The 2007 Women PeaceMakers and their panel discussions include:
Susana Tenjoh-Okwen of Cameroon: Tenjoh-Okwen is a teacher, community peace mediator and facilitator promoting social and economic empowerment, and a respected gender activist who has active peace building experience in two provinces of Cameroon. As technical adviser for women’s affairs in the Ashong Cultural and Development Association of Bamenda, a founding member of the Moghamo Women’s Cultural and Development Association of Cameroon and president of Moghamo Women’s Association, Tenjoh-Okwen has worked to address causes of long-standing intertribal conflict that has resulted in division, displacement and trauma for many people in several regions. Tenjoh-Okwen will lead the session “Uniting Women to Overcome Long-standing Inter-tribal Hostilities,” on Oct. 9 from 12:30 to 2 p.m. at the IPJ Theatre.
Samia Bamieh of Palestine: Bamieh is a founding member and respected leader of the International Women’s Commission for a Just and Sustainable Palestinian-Israeli Peace (IWC) and is chairperson of its Palestinian Steering Committee. Bamieh, who helped formulate the Palestinian government’s Plan of Action on gender after the U.N. Fourth World Conference on Women in Beijing, China, was the director of gender policies and training in the Palestinian Directorate of Gender and Development of the Ministry of Planning and International Cooperation. She will lead a discussion entitled, “Weaving Women’s Rights into an Independent Democratic State,” on Oct. 11, from 12:30 to 2 p.m. at the IPJ Theatre.
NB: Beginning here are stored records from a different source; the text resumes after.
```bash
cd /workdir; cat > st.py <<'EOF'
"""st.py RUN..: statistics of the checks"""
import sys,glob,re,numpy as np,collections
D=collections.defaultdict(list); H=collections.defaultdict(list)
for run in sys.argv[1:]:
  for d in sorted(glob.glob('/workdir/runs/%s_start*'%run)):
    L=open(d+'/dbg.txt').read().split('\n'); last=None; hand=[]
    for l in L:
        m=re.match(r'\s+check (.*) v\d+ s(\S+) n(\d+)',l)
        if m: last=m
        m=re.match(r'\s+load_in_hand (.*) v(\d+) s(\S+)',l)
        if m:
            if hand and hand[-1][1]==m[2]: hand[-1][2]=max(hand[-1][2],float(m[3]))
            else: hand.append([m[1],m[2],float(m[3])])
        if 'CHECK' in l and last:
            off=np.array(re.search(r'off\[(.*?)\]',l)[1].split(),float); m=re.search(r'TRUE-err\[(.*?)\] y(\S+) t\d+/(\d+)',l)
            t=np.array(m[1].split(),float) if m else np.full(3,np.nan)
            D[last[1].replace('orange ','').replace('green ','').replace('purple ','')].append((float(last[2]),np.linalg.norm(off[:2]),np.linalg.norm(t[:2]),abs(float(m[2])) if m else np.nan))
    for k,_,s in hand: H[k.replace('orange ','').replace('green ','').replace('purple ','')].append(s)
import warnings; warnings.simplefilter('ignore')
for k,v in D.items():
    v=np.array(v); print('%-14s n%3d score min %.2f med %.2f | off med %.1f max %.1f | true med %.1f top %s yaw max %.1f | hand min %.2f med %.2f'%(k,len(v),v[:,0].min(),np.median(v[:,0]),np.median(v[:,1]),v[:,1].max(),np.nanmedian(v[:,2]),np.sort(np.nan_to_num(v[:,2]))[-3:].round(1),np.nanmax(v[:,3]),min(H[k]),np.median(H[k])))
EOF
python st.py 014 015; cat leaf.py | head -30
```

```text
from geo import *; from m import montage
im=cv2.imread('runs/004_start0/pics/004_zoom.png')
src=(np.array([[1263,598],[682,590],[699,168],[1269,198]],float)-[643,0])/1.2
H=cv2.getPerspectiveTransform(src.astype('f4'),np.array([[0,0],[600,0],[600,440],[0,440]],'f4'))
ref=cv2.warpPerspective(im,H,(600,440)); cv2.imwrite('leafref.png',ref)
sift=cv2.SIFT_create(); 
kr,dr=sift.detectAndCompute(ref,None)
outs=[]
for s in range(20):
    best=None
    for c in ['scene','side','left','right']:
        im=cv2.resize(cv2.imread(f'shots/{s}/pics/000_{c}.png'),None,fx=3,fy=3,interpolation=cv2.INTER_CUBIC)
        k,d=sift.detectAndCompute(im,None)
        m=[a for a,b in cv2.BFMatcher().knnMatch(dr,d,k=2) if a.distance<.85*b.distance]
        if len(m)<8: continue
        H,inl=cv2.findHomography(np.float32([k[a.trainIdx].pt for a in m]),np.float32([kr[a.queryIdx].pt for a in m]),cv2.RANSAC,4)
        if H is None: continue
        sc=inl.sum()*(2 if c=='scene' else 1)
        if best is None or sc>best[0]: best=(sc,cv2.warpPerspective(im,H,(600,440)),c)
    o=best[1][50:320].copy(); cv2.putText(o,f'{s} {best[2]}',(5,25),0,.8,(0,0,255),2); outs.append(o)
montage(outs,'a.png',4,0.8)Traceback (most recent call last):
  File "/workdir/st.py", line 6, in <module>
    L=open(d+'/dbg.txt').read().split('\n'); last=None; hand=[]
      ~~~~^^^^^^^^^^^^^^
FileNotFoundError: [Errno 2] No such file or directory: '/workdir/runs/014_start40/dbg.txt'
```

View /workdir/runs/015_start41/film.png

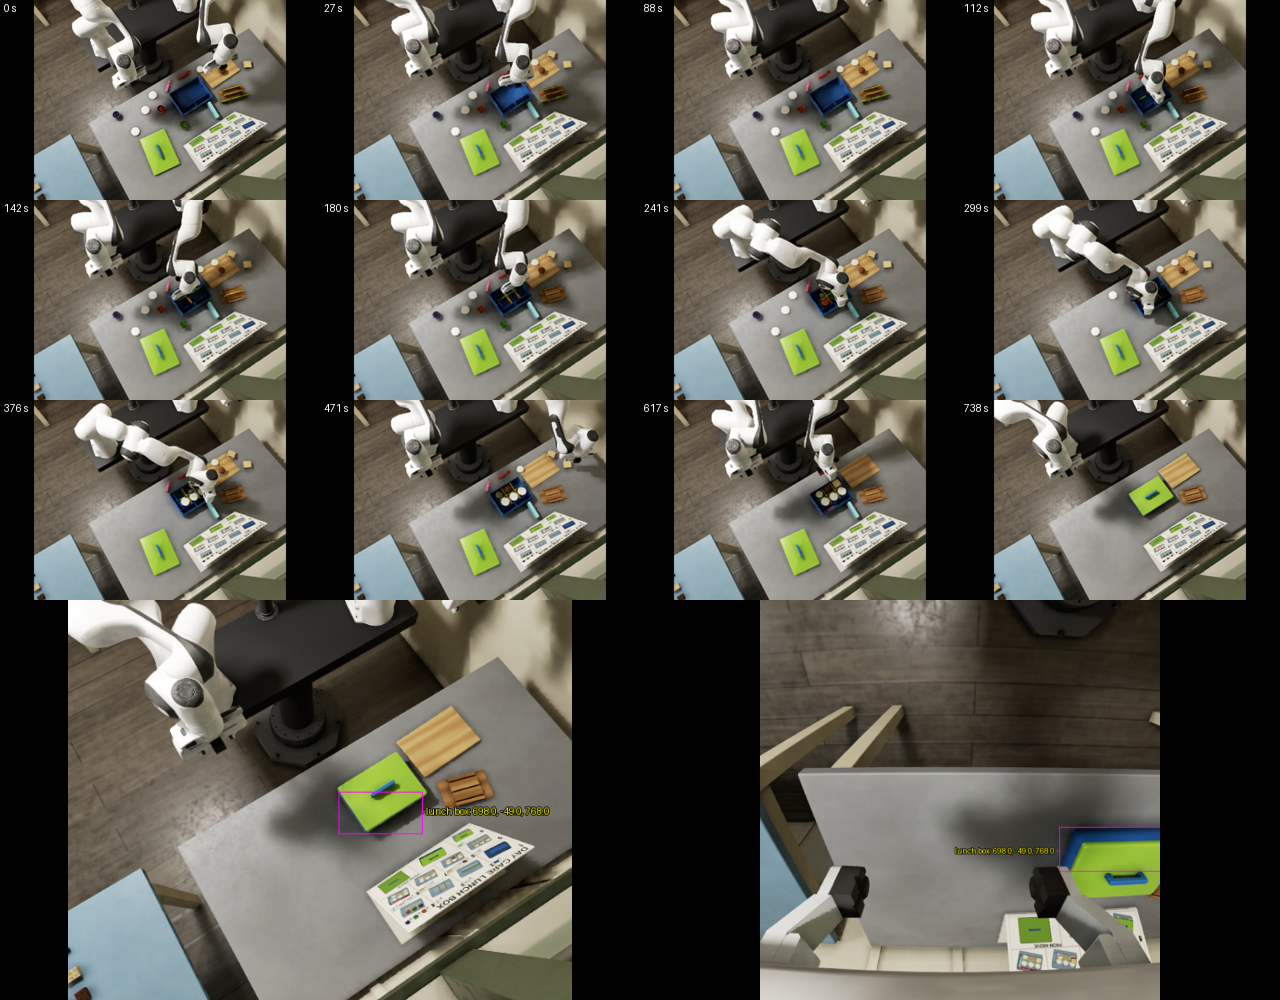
Irina Yanovskaya of South Ossetia (Georgian-Ossetian conflict zone): Yanovskaya is a journalist, lawyer, chair of the non-governmental organization Journalists for Human Rights and a children’s advocate focused on post-conflict healing and peace education for children. She is devoted to resolving the conflict between Georgians and Ossetians. Yanovskaya was nominated for the Nobel Piece Prize in 2005 for her work to help war-traumatized children and women to overcome the horrors they witnessed, and for her efforts to reopen the doors that once existed in mixed communities of Ossetian and Georgian people now torn apart by hate and suspicion. She will lead the session “Liberating Minds Imprisoned by War Trauma and Media Bias,” on Oct. 16 from 12:30 to 2 p.m. at the IPJ Theatre.
Latifah Anum Siregar of Indonesia: Siregar is a human rights lawyer, the chairperson of the Alliance for Democracy in Papua (ALDP) and an expert at the Commission for Law and Human Rights of the parliament in Papua Province. Although from a different island, speaking a different language and practicing a different religion, she is a trusted, effective advocate for peace working within the complex tribal and migrant conflicts of Papua communities. Siregar will lead the discussion, “Reviving Traditional Law to Transform Contemporary Tribal and Migrant Disputes,” on Oct. 18 from 12:30 to 2 p.m. at the IPJ Theatre.
The Women PeaceMakers Program began in 2003 and is made possible through a generous grant from the Fred J. Hansen Foundation. For more information on the Women PeaceMakers program, go to http://peace.sandiego.edu/programs/women.html.
The University of San Diego, a Catholic Institution of higher learning chartered in 1949. The university enrolls approximately 7,500 students and is known for its commitment to teaching, the liberal arts, the formation of values and community service. The inauguration this fall of the Joan B. Kroc School of Peace brings the university’s total number of schools and colleges to six. Other academic divisions include the College of Arts and Sciences and the schools of Business Administration, Education, Law and Nursing and Health Science.